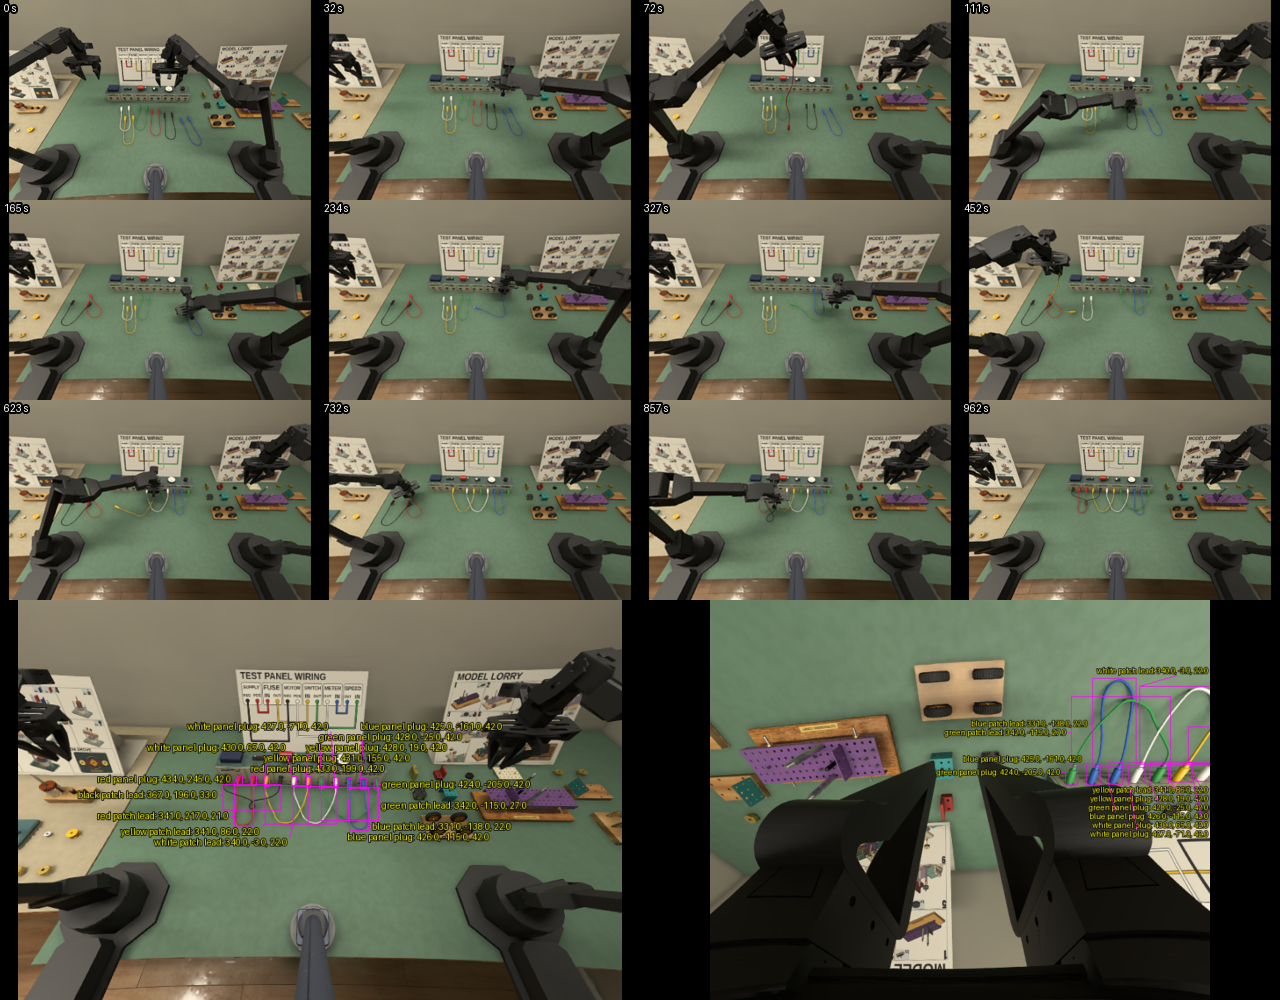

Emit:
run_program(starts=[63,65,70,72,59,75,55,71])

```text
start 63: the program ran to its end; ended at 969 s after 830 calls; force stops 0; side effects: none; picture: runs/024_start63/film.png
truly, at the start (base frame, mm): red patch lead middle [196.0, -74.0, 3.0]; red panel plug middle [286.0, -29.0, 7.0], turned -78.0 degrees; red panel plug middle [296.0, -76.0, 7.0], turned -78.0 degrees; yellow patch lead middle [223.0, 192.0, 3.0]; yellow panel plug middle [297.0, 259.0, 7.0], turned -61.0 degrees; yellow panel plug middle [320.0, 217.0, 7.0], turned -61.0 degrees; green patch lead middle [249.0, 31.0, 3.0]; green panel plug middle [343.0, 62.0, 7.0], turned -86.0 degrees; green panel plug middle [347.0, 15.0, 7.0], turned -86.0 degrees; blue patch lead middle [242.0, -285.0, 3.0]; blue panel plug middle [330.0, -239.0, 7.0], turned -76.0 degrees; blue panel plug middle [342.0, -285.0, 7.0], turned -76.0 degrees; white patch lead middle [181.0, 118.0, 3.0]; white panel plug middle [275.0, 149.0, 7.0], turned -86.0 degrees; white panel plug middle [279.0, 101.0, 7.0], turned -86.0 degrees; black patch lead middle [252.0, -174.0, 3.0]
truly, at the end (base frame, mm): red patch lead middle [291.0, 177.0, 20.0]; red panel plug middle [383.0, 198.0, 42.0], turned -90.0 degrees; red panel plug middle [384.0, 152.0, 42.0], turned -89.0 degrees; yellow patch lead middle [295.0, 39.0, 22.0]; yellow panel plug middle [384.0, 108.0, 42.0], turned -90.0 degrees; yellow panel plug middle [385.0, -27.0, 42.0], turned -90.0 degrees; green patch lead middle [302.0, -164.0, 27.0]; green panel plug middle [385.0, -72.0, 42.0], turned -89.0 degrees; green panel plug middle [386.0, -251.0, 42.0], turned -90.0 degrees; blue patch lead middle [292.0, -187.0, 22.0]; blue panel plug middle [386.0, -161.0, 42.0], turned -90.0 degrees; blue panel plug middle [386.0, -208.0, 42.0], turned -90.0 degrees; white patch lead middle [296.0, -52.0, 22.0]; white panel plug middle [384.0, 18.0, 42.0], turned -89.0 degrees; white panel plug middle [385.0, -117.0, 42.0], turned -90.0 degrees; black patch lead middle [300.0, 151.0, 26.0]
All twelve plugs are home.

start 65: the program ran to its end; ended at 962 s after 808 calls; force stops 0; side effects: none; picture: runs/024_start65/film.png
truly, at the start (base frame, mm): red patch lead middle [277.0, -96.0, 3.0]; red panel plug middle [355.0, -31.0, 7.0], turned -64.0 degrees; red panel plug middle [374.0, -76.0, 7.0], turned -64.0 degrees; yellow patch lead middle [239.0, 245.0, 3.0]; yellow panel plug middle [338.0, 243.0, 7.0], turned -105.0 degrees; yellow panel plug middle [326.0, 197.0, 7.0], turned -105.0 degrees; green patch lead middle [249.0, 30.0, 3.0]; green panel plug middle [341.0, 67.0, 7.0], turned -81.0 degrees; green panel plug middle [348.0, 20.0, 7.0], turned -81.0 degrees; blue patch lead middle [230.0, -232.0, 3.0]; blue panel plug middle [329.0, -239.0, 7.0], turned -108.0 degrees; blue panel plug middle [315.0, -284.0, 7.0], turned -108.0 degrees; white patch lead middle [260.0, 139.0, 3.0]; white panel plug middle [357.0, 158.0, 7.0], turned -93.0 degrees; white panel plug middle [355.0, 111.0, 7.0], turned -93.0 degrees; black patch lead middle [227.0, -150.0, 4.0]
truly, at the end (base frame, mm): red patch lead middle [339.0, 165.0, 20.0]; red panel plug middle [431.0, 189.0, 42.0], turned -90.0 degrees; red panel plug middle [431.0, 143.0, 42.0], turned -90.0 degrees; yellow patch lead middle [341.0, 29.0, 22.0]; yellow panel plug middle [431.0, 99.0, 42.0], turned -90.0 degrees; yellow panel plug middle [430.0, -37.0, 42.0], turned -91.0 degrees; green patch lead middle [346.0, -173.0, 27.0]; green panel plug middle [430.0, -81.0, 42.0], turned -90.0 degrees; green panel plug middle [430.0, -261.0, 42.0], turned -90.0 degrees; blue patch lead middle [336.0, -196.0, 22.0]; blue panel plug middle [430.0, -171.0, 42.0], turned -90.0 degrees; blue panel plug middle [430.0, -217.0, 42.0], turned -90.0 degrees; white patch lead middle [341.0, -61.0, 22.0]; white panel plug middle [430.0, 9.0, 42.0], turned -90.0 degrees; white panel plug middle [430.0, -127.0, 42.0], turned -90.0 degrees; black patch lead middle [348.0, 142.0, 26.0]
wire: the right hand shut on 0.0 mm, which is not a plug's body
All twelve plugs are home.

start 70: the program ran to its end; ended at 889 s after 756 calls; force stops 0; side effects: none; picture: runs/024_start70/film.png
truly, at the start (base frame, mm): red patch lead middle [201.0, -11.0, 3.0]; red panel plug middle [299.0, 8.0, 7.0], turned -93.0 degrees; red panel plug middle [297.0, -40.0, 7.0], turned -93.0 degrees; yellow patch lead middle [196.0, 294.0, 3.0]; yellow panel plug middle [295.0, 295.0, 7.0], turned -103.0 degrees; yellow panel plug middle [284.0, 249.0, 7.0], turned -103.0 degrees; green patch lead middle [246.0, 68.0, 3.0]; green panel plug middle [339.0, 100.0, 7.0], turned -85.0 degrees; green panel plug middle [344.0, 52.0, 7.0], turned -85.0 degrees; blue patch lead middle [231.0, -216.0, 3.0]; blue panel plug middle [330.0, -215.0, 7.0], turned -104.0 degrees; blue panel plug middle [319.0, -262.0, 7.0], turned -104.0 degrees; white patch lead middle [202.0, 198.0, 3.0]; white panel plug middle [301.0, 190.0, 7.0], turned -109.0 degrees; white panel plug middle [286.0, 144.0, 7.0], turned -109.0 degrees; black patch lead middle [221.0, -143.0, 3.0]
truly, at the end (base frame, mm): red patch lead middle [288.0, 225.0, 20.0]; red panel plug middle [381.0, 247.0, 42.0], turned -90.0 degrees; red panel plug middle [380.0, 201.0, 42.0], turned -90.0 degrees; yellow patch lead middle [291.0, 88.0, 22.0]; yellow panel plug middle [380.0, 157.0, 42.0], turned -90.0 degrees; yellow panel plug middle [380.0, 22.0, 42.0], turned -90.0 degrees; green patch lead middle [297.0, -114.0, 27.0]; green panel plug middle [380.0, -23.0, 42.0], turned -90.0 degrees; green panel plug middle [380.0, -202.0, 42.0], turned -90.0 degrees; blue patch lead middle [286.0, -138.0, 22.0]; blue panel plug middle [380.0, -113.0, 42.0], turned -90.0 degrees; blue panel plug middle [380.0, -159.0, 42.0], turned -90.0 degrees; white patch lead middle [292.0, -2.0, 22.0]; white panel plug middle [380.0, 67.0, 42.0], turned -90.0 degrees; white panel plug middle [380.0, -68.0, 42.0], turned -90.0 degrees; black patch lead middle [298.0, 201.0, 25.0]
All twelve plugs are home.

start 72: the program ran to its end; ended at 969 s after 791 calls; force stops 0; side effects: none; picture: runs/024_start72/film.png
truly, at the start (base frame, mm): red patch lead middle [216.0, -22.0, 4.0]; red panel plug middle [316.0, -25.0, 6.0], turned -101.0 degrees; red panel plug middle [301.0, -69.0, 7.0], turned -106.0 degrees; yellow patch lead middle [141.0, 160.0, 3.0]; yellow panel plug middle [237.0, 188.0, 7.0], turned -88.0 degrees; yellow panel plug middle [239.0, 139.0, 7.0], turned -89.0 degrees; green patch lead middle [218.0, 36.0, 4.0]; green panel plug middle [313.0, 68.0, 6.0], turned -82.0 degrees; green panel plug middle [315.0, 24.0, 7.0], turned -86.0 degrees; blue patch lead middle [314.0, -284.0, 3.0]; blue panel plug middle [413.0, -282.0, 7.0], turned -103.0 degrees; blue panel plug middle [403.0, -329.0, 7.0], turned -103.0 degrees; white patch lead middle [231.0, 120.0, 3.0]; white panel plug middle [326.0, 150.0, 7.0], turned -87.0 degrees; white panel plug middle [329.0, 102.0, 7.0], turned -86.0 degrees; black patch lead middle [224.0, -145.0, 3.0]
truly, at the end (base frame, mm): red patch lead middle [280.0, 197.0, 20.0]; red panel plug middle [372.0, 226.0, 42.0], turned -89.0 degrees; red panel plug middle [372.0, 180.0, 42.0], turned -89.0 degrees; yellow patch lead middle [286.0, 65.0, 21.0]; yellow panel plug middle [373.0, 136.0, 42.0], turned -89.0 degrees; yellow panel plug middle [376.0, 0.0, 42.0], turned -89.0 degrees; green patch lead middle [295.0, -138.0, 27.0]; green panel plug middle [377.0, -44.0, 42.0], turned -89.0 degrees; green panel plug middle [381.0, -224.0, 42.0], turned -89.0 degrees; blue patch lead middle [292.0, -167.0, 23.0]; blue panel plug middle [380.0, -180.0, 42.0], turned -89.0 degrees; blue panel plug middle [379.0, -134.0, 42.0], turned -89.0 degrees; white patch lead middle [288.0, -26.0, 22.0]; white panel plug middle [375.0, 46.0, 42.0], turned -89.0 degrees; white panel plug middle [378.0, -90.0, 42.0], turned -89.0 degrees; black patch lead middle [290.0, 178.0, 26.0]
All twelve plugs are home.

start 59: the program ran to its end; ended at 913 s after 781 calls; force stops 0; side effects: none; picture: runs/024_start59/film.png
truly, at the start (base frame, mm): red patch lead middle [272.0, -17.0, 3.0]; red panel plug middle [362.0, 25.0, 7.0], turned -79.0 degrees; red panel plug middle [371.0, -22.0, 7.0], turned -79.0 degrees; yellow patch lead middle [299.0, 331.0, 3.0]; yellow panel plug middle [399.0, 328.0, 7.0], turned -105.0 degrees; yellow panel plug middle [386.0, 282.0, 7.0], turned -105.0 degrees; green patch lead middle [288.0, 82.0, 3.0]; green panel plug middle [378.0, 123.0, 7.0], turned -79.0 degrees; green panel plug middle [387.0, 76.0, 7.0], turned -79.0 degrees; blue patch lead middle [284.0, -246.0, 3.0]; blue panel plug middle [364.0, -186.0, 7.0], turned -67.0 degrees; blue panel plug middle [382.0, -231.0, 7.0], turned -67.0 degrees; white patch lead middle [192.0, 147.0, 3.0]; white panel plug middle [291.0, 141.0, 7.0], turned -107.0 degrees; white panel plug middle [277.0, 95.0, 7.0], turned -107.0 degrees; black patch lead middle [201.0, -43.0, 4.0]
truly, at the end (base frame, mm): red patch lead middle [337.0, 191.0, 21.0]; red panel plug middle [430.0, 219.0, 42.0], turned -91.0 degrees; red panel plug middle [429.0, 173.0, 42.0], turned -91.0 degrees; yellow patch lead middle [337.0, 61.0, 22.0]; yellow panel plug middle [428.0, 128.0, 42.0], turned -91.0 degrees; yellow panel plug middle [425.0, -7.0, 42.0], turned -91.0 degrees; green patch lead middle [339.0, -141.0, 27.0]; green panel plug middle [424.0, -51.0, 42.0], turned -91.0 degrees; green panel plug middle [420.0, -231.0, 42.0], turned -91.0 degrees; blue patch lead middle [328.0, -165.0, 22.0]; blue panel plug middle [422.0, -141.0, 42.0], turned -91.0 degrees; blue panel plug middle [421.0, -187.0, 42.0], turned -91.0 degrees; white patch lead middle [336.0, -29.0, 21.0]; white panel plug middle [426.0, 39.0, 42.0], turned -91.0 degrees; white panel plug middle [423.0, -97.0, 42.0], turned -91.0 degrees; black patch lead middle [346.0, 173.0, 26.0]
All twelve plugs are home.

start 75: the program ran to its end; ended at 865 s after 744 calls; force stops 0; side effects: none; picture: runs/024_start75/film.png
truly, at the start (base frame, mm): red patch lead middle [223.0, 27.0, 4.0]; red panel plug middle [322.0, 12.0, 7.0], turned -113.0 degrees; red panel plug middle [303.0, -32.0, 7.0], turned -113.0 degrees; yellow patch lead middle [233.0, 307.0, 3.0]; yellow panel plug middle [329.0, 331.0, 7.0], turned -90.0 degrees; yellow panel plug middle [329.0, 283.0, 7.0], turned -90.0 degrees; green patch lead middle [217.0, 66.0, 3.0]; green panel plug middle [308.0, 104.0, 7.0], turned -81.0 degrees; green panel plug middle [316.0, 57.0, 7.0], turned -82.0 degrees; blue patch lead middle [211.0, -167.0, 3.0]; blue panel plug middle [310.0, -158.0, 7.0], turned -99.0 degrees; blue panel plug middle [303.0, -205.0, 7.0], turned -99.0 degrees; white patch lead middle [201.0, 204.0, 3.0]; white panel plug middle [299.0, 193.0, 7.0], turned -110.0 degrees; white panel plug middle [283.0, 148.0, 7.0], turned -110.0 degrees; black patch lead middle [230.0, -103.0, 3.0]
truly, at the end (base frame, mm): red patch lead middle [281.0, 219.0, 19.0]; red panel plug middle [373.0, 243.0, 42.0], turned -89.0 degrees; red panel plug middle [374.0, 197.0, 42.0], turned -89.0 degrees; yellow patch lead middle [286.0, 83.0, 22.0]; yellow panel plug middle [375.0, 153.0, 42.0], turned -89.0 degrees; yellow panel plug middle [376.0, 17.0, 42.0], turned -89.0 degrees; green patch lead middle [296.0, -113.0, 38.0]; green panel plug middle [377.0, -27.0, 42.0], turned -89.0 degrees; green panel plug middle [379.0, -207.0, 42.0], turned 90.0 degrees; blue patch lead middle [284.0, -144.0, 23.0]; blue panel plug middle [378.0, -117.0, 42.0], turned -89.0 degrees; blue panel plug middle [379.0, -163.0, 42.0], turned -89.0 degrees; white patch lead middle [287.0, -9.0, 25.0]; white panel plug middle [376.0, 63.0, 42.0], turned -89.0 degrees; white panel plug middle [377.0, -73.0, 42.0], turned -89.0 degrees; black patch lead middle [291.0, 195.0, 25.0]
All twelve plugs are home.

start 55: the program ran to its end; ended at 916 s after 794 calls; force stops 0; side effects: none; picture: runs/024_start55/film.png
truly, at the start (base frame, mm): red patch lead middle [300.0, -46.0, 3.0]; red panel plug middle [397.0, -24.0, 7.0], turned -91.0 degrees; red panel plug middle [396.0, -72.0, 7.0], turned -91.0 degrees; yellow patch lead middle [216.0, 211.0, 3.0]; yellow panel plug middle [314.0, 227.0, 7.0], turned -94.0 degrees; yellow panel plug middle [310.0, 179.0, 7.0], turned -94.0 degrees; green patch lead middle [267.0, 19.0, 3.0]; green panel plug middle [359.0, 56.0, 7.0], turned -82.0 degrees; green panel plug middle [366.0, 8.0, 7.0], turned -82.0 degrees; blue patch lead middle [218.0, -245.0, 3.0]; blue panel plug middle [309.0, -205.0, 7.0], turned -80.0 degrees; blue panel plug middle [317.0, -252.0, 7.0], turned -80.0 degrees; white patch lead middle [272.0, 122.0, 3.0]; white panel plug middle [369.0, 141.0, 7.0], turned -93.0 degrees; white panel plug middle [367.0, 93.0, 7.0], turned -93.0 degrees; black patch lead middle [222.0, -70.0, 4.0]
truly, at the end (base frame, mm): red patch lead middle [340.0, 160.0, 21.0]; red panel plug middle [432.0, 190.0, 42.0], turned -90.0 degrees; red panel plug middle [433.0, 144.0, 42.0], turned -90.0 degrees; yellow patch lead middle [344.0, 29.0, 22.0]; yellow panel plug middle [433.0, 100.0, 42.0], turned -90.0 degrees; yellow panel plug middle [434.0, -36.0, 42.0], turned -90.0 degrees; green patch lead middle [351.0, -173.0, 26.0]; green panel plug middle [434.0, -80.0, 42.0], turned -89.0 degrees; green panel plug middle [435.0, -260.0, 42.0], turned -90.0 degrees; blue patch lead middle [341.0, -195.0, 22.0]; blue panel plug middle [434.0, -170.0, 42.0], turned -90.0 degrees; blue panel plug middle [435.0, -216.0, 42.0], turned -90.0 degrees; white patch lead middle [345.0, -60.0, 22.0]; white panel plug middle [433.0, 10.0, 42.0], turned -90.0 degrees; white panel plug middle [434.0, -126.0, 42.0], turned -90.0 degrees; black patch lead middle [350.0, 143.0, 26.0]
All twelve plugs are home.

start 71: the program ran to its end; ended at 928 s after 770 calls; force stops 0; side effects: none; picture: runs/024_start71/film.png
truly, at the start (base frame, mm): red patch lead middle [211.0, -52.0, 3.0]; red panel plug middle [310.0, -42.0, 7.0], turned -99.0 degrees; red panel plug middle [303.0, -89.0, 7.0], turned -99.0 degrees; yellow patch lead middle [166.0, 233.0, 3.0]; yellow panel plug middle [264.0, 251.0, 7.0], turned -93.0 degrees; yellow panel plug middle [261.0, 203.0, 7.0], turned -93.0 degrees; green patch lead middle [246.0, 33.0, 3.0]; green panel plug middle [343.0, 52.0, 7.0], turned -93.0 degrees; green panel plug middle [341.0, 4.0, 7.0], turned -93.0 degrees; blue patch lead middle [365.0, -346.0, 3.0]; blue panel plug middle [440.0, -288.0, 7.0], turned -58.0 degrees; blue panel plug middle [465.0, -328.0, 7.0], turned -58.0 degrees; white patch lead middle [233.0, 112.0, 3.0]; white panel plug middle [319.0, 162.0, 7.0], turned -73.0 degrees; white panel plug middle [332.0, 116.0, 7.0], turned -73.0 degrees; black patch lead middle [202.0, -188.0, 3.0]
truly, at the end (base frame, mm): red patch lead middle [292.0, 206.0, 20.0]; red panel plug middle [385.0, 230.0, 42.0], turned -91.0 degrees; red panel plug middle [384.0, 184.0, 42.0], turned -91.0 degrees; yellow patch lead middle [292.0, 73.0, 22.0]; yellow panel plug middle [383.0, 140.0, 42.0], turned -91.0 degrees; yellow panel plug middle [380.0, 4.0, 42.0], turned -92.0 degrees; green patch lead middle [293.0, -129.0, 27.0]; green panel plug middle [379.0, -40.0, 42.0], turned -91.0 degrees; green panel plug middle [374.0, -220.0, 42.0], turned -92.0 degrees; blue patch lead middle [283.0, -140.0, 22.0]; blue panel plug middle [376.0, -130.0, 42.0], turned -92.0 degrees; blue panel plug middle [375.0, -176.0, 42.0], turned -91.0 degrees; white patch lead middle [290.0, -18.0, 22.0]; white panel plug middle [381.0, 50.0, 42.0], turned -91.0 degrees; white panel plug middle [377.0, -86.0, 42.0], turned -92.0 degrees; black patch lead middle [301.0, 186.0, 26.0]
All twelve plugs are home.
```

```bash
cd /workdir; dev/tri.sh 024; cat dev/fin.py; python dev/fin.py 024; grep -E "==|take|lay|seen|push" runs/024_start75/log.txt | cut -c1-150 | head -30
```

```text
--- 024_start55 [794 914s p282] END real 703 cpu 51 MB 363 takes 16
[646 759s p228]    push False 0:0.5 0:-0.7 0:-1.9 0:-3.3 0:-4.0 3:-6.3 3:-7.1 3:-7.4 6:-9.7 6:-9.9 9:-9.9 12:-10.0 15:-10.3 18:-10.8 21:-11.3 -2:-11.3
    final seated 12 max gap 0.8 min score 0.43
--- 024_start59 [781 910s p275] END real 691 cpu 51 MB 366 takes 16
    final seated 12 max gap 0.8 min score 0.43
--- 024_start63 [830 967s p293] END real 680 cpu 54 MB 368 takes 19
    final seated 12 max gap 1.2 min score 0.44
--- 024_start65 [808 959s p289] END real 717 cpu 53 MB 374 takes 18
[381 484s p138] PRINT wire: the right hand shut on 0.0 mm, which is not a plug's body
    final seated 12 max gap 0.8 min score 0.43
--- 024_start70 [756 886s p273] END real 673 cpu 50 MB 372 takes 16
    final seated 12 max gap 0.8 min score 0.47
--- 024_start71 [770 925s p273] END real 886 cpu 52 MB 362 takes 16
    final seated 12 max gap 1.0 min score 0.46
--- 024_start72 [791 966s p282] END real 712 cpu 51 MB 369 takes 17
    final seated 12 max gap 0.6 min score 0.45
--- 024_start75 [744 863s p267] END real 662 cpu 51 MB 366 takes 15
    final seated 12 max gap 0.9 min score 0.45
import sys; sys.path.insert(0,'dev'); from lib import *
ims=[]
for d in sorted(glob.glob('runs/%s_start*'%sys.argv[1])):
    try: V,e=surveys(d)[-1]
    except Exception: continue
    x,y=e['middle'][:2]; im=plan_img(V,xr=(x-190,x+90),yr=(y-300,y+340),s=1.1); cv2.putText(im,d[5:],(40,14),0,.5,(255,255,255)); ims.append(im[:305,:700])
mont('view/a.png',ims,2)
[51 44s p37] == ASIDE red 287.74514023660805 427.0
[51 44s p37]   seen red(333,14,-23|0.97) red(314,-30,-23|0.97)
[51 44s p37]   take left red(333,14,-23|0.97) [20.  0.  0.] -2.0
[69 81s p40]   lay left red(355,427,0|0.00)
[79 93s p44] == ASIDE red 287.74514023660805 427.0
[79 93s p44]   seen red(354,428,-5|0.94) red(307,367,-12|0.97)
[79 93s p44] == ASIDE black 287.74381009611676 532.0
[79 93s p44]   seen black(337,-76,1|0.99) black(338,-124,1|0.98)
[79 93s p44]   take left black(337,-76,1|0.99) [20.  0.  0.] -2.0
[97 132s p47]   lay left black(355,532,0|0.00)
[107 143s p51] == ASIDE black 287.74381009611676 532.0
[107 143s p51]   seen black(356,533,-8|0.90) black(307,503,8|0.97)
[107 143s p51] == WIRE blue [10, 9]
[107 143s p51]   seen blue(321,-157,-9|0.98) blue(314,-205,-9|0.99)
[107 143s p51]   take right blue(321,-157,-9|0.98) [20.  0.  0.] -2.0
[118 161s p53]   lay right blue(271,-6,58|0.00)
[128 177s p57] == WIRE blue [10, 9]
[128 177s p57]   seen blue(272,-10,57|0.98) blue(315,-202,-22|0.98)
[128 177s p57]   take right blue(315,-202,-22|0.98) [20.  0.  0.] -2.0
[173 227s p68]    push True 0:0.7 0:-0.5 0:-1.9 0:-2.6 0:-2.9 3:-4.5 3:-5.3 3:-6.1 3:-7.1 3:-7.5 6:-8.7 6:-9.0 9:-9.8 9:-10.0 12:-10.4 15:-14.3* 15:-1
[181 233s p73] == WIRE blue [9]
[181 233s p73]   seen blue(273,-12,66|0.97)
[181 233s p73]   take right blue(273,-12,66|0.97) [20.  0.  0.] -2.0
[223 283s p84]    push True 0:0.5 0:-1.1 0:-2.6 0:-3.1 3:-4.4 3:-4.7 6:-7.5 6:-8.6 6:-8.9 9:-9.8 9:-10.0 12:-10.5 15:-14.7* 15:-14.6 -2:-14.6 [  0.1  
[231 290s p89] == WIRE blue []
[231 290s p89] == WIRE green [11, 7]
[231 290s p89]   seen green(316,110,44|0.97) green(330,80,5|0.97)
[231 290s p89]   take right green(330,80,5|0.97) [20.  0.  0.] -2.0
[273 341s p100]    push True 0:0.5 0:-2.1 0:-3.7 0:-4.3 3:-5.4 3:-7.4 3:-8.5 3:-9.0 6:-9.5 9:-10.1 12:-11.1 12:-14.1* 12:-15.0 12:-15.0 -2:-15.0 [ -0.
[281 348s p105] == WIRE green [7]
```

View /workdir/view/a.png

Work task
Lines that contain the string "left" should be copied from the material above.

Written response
[51 44s p37]   take left red(333,14,-23|0.97) [20.  0.  0.] -2.0
[69 81s p40]   lay left red(355,427,0|0.00)
[79 93s p44]   take left black(337,-76,1|0.99) [20.  0.  0.] -2.0
[97 132s p47]   lay left black(355,532,0|0.00)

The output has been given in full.